À la fin des années soixante, entre cinquante et cent mineurs mouraient encore chaque année, à l’occasion d’éboulements survenant au fond de la mine ou lors d’un coup de grisou.

Au lendemain de la catastrophe de Fouquières-lès-Lens, la colère est grande dans le bassin minier du Nord et du Pas-de-Calais, touché par de nombreuses fermetures dès le début des années 1960.

L’extraction charbonnière en sursis

De fait, le maximum de production charbonnière en France est atteint en 1958 avec près de soixante millions de tonnes produites, dont près de la moitié dans le Nord-Pas-de-Calais, mais la production française de charbon souffre de la concurrence des pays étrangers et également de celle du pétrole, et l’offre française de charbon devient excédentaire.

En 1960, alors que les stocks s’élèvent à quatorze millions de tonnes, on assiste aux premières fermetures de mines avec le plan Jeanneney.

L’année 1963 est marquée par une grève de grande ampleur. Les mineurs revendiquent un rattrapage de 11 % sur les salaires par rapport au reste du secteur nationalisé, ainsi qu’une quatrième semaine de congés payés.

La direction des Charbonnages de France refusant tout effort, le conflit s’étend et, le 1ᵉʳ mars, le mot d’ordre de grève générale est lancé. On compte 98 % de grévistes dans le Nord-Pas-de-Calais, plus de 93 % en Lorraine et presque 50 % à Blanzy.

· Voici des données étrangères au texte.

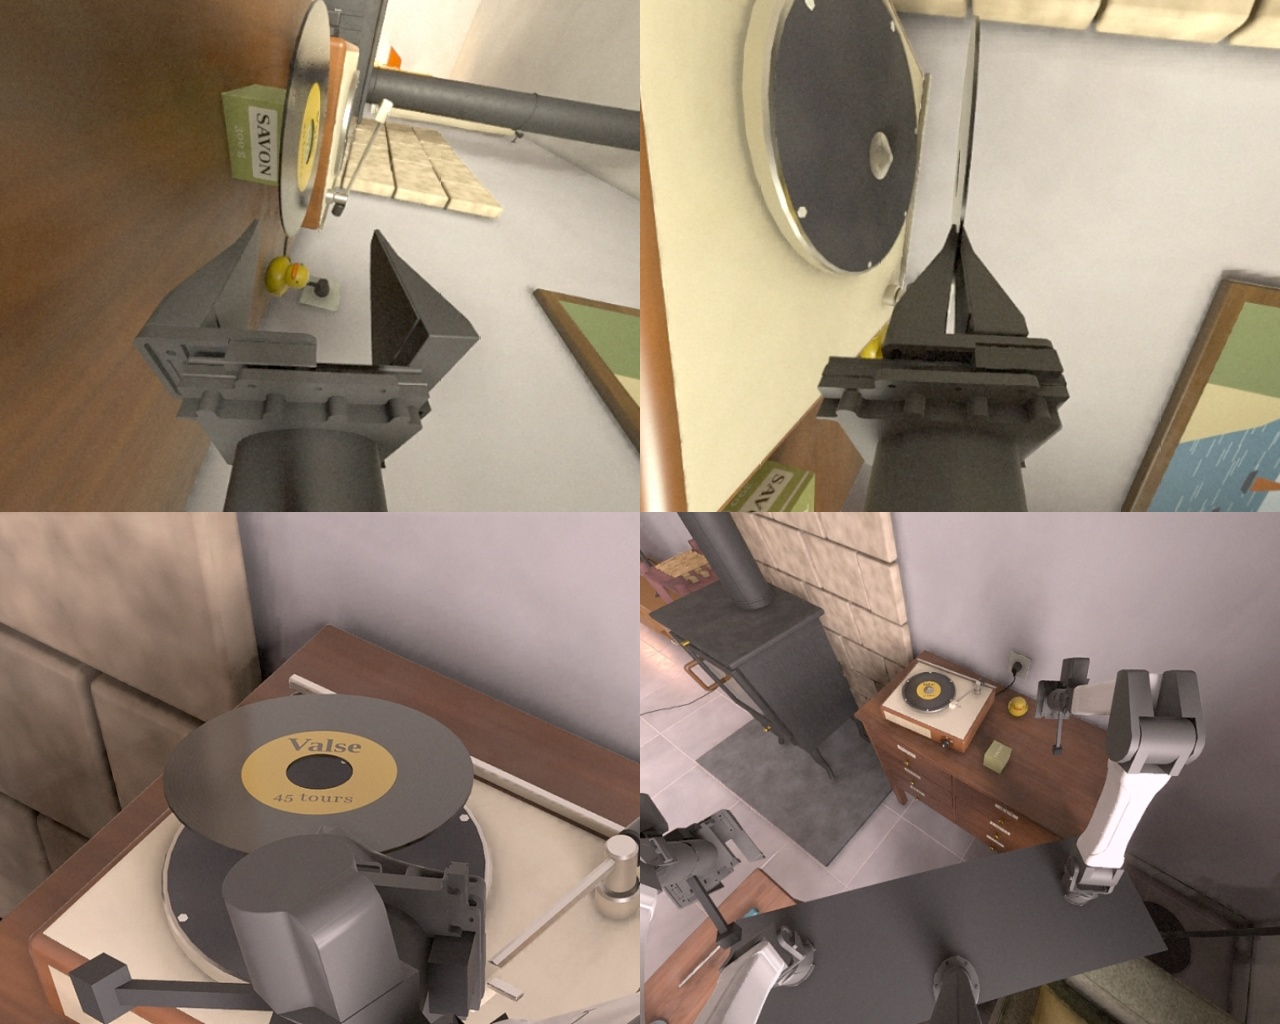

Le Général de Gaulle signe le lendemain (2 mars 1963) un décret de réquisition des Houillères, qui envenime la situation en renforçant le mouvement des mineurs et en lui apportant la sympathie des Français.

Les manifestations sont imposantes et populaires : le 13 mars, à Paris, les mineurs lorrains défilent en criant : « Charlot, des sous ! À la mine Pompidou ! ».

Toutefois, il faut attendre début avril pour que la direction des Charbonnages accepte toutes les revendications : 11 % d’augmentation sur un an, 4ᵉ semaine de congés payés et négociations sur la réduction du temps de travail.

Cependant, l’industrie du charbon est en sursis : le plan Bettencourt de 1968 prévoit la réduction de la production charbonnière à 25 millions de tonnes et la fermeture programmée du bassin charbonnier du Nord-Pas-de-Calais quinze années plus tard, entre 1983 et 1985.

La cérémonie officielle des funérailles des victimes de la catastrophe de Fouquières se tient le samedi 7 février à 10 h, sur la place de la mairie de Fouquières-lès-Lens. De leur côté, les organisations syndicales appellent à une grève générale de 24 heures la veille des funérailles. Elles dénoncent la réduction des effectifs, l’aggravation des conditions de travail et les manquements à la sécurité.